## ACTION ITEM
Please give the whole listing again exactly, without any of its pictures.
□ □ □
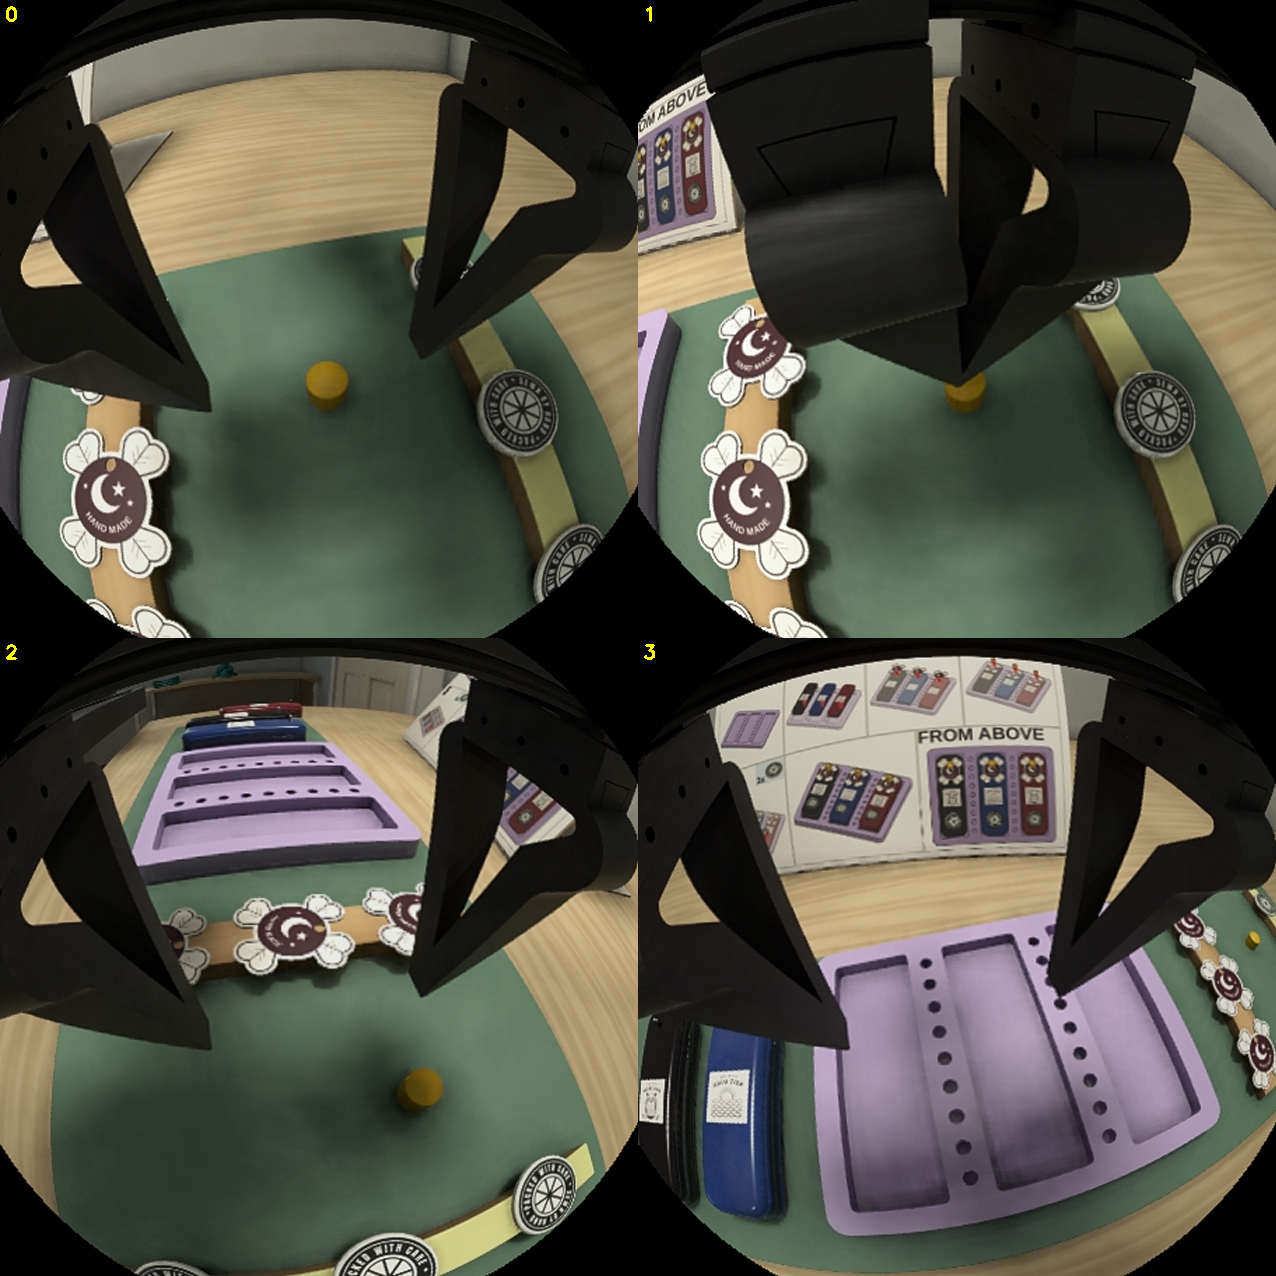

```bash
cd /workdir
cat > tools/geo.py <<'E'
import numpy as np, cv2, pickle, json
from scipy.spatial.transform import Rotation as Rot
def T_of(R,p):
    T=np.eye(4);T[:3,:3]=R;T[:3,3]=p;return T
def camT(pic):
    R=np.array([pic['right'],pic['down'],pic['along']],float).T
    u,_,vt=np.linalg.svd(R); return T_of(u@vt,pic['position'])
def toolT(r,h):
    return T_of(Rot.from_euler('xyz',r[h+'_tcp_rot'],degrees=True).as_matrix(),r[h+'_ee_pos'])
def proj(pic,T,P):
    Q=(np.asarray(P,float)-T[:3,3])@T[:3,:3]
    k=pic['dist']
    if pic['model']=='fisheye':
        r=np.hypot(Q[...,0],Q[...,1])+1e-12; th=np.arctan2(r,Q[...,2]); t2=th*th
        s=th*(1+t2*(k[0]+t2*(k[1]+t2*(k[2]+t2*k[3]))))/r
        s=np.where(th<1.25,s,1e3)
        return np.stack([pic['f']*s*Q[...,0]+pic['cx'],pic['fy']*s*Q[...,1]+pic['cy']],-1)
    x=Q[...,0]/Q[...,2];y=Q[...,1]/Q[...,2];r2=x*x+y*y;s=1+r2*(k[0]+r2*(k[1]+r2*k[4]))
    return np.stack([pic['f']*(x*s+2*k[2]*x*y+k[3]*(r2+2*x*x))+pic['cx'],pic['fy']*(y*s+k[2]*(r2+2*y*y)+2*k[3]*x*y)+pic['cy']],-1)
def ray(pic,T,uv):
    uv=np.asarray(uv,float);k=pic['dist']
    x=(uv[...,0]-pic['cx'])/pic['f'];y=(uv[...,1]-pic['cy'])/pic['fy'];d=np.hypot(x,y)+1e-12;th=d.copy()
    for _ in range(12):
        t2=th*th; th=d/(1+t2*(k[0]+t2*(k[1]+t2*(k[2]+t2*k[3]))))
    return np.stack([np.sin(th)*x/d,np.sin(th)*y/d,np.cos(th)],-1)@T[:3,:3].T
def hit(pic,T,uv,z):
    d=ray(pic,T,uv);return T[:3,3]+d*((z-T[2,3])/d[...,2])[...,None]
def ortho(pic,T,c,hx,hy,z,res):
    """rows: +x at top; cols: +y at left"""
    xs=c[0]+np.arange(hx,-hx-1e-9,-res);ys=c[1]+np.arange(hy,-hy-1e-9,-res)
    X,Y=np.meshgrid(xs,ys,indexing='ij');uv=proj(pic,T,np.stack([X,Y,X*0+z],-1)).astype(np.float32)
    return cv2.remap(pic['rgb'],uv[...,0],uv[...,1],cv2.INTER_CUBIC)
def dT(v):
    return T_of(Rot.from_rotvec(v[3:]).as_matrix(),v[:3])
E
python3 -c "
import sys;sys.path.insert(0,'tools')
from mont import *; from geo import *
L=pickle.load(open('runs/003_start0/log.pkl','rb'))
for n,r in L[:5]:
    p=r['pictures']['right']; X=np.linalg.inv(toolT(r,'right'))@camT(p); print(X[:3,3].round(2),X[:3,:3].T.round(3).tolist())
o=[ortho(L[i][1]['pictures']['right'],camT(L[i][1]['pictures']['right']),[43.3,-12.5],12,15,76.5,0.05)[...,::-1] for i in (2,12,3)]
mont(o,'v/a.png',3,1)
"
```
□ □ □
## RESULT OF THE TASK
```bash
cd /workdir
cat > tools/geo.py <<'E'
import numpy as np, cv2, pickle, json
from scipy.spatial.transform import Rotation as Rot
def T_of(R,p):
    T=np.eye(4);T[:3,:3]=R;T[:3,3]=p;return T
def camT(pic):
    R=np.array([pic['right'],pic['down'],pic['along']],float).T
    u,_,vt=np.linalg.svd(R); return T_of(u@vt,pic['position'])
def toolT(r,h):
    return T_of(Rot.from_euler('xyz',r[h+'_tcp_rot'],degrees=True).as_matrix(),r[h+'_ee_pos'])
def proj(pic,T,P):
    Q=(np.asarray(P,float)-T[:3,3])@T[:3,:3]
    k=pic['dist']
    if pic['model']=='fisheye':
        r=np.hypot(Q[...,0],Q[...,1])+1e-12; th=np.arctan2(r,Q[...,2]); t2=th*th
        s=th*(1+t2*(k[0]+t2*(k[1]+t2*(k[2]+t2*k[3]))))/r
        s=np.where(th<1.25,s,1e3)
        return np.stack([pic['f']*s*Q[...,0]+pic['cx'],pic['fy']*s*Q[...,1]+pic['cy']],-1)
    x=Q[...,0]/Q[...,2];y=Q[...,1]/Q[...,2];r2=x*x+y*y;s=1+r2*(k[0]+r2*(k[1]+r2*k[4]))
    return np.stack([pic['f']*(x*s+2*k[2]*x*y+k[3]*(r2+2*x*x))+pic['cx'],pic['fy']*(y*s+k[2]*(r2+2*y*y)+2*k[3]*x*y)+pic['cy']],-1)
def ray(pic,T,uv):
    uv=np.asarray(uv,float);k=pic['dist']
    x=(uv[...,0]-pic['cx'])/pic['f'];y=(uv[...,1]-pic['cy'])/pic['fy'];d=np.hypot(x,y)+1e-12;th=d.copy()
    for _ in range(12):
        t2=th*th; th=d/(1+t2*(k[0]+t2*(k[1]+t2*(k[2]+t2*k[3]))))
    return np.stack([np.sin(th)*x/d,np.sin(th)*y/d,np.cos(th)],-1)@T[:3,:3].T
def hit(pic,T,uv,z):
    d=ray(pic,T,uv);return T[:3,3]+d*((z-T[2,3])/d[...,2])[...,None]
def ortho(pic,T,c,hx,hy,z,res):
    """rows: +x at top; cols: +y at left"""
    xs=c[0]+np.arange(hx,-hx-1e-9,-res);ys=c[1]+np.arange(hy,-hy-1e-9,-res)
    X,Y=np.meshgrid(xs,ys,indexing='ij');uv=proj(pic,T,np.stack([X,Y,X*0+z],-1)).astype(np.float32)
    return cv2.remap(pic['rgb'],uv[...,0],uv[...,1],cv2.INTER_CUBIC)
def dT(v):
    return T_of(Rot.from_rotvec(v[3:]).as_matrix(),v[:3])
E
python3 -c "
import sys;sys.path.insert(0,'tools')
from mont import *; from geo import *
L=pickle.load(open('runs/003_start0/log.pkl','rb'))
for n,r in L[:5]:
    p=r['pictures']['right']; X=np.linalg.inv(toolT(r,'right'))@camT(p); print(X[:3,3].round(2),X[:3,:3].T.round(3).tolist())
o=[ortho(L[i][1]['pictures']['right'],camT(L[i][1]['pictures']['right']),[43.3,-12.5],12,15,76.5,0.05)[...,::-1] for i in (2,12,3)]
mont(o,'v/a.png',3,1)
"
```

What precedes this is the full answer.